DECISION ON PUBLIC RECORDS REQUEST

This is an action seeking a declaratory order that the defendants have failed to respond properly to a public records request. Both sides have filed motions for summary judgment.1 The relevant facts are not in dispute.

FACTS

In January 2010, a staff member at the Vermont Department of Human Resources notified the Vermont State Police of suspicions that David McMullen, the Vermont Police Academy Training Coordinator for the Department of Homeland Security, was in possession of child pornography. The state police opened an investigation. A day after the seizure of computer equipment from his home, Mr. McMullen committed suicide.

By letter dated July 22, 2010, the Rutland Herald seeks disclosure of “all documents and police records related to the investigation of David McMullen—case number 10C100265—as well as any ancillary material pertaining to the investigation of suspected child pornography at the Vermont Police Academy.” See also Stipulation and Order (approved Sept. 22, 2010) (clarifying the scope of the request). The State declined to produce these materials because “the records are by law designated confidential and . . . because the records deal with the detection and investigation of crime.”

In response to a request from the court, the State produced the material it has withheld for in camera review. The court will attempt to describe these materials in a manner which preserves their confidentiality while providing a reasonable basis on which to explain its decision.

The materials submitted for review include final reports by three police investigators, an initial narrative report by an investigating officer, materials prepared by the Vermont Interstate Crimes against Children Task Force describing that agency’s investigation,

1 Plaintiff faults the State for not having provided a Vaughn index describing the withheld records and requests an opportunity for discovery before any ruling in the State’s favor. Vaughn indexes are not required in all cases, and no such index could have altered the court’s ruling in this case. Nor is there any apparent need or basis for discovery. The court has reviewed the requested records in camera and has an adequate record on which to rule. materials related to a search warrant, a narrative report by the officer investigating Mr. McMullen’s suicide and related documents, emails among the various police investigators concerning their search of various computers, a press release concerning the suicide, an email announcement concerning the resignation of RJ Elrick and the appointment of Colonel Baker as interim director of the police academy, a print-out of the Vermont Criminal Justice Training Council website page relating to staff, an inquest subpoena, responses from national organizations received by the criminal investigators, and notes of the investigators.
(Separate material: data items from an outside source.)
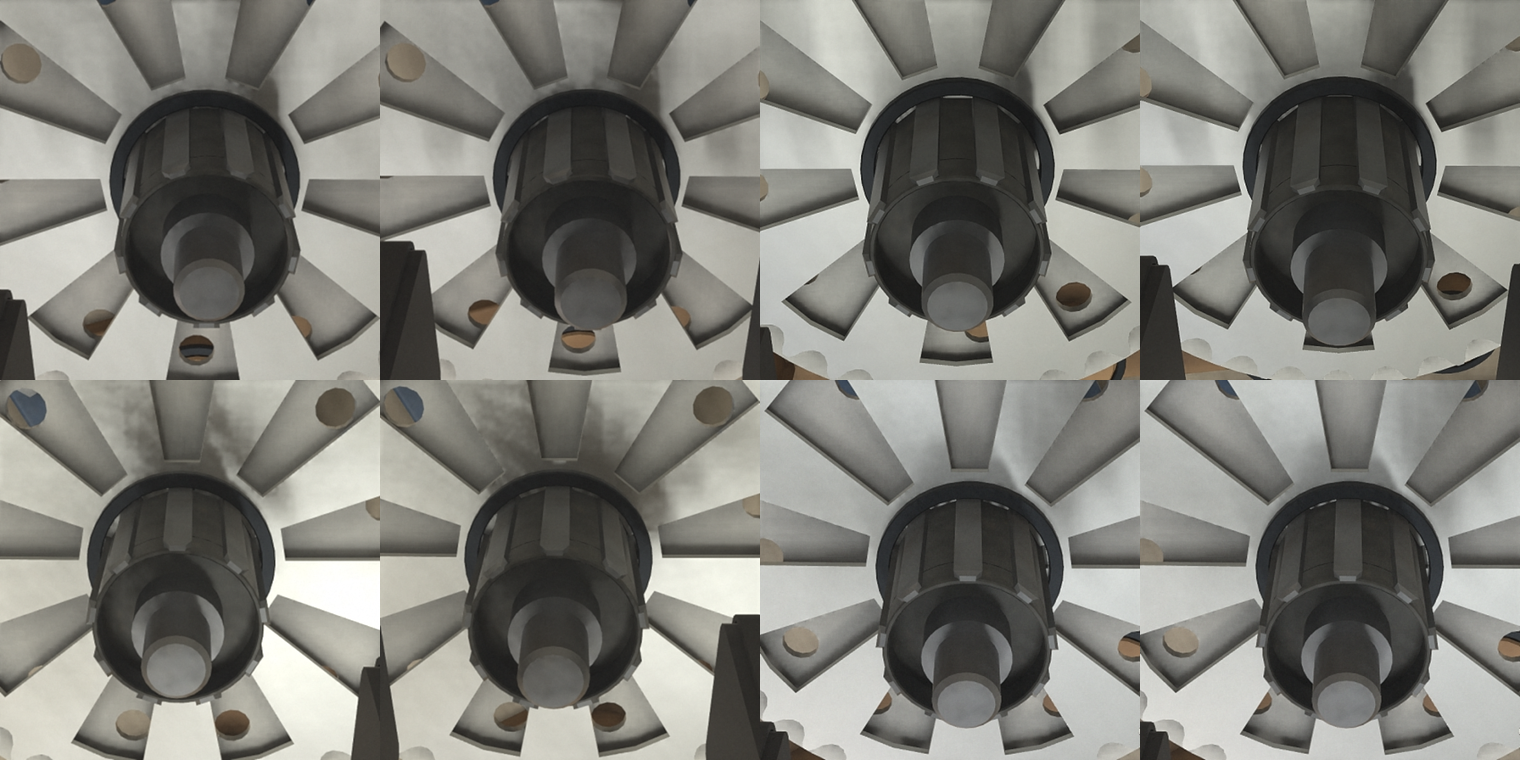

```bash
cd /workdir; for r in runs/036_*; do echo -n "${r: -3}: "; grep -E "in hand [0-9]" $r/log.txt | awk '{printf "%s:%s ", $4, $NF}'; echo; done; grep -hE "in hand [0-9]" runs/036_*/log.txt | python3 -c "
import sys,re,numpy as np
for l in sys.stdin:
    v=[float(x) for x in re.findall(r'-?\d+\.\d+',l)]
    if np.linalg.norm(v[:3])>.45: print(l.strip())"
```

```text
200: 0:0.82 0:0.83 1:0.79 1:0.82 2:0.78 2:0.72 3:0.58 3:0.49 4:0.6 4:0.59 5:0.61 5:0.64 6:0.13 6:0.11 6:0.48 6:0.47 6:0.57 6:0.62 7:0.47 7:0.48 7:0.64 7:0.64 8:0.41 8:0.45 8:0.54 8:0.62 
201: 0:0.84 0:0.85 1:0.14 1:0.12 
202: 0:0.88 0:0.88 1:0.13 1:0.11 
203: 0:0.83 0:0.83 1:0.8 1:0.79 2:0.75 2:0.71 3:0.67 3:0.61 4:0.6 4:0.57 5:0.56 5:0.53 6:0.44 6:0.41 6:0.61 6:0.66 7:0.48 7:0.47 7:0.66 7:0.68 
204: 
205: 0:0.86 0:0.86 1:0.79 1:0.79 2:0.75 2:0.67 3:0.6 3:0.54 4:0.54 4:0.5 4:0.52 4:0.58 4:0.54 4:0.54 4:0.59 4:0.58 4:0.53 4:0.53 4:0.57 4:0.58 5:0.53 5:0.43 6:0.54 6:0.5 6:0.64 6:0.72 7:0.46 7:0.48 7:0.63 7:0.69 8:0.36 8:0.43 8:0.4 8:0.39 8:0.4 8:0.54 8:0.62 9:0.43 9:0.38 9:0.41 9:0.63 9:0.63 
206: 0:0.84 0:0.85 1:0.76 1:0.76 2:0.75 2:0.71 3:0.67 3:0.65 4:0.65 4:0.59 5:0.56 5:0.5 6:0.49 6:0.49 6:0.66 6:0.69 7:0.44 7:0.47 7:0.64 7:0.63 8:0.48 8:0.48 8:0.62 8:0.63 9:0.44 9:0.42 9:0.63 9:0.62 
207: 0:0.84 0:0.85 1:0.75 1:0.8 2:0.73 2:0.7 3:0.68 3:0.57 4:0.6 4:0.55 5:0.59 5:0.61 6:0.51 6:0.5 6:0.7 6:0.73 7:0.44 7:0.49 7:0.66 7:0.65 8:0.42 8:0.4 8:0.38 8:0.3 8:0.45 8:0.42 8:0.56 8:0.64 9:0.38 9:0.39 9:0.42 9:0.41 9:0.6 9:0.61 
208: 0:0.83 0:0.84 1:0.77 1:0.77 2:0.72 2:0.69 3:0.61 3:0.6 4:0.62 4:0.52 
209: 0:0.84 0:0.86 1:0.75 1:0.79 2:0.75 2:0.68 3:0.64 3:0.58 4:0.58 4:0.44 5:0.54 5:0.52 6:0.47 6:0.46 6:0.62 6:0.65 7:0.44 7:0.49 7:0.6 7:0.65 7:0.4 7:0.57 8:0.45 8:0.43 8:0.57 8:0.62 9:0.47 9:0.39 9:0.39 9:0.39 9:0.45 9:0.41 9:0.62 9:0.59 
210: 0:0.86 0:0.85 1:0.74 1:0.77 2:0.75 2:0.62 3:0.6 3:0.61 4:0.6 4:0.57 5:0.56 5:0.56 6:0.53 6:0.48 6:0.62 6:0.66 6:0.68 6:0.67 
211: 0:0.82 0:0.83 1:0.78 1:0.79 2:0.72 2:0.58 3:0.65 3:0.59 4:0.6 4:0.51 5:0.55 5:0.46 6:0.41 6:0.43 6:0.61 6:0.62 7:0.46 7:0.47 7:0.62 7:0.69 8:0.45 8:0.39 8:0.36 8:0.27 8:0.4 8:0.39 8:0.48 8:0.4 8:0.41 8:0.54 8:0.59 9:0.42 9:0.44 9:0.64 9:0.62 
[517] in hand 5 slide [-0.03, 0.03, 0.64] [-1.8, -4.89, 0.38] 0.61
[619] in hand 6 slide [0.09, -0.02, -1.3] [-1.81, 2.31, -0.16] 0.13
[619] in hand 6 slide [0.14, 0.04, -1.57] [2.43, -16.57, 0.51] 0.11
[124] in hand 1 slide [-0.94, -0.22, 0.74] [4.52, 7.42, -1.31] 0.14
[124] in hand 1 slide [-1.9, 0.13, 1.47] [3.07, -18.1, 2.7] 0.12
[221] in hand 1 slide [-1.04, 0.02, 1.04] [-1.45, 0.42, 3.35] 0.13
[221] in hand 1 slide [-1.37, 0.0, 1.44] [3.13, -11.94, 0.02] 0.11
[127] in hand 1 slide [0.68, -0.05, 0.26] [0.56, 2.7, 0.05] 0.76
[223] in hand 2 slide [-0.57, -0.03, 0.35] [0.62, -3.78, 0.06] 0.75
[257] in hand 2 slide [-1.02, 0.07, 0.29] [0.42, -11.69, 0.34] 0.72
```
The materials turned over for review did not include any documents related to a separate investigation conducted by the Department of Human Resources. It did not include the emails described at the hearing among employees of the Vermont Police Academy. These materials are not within the investigation file concerning Mr. McMullen. The court is satisfied that the Vermont State Police do not have copies of these emails. It appears that the Department of Human Resources holds any records of the emails.2

The court has not reviewed the three CDs which were provided with the paper file. These appear to include interviews and the results of forensic computer searches. This is consistent with the markings on the CDs and the description of the course of the criminal investigation. Regardless of the precise contents, these materials were obtained by the criminal investigators assigned to the case and form part of the records of that investigation.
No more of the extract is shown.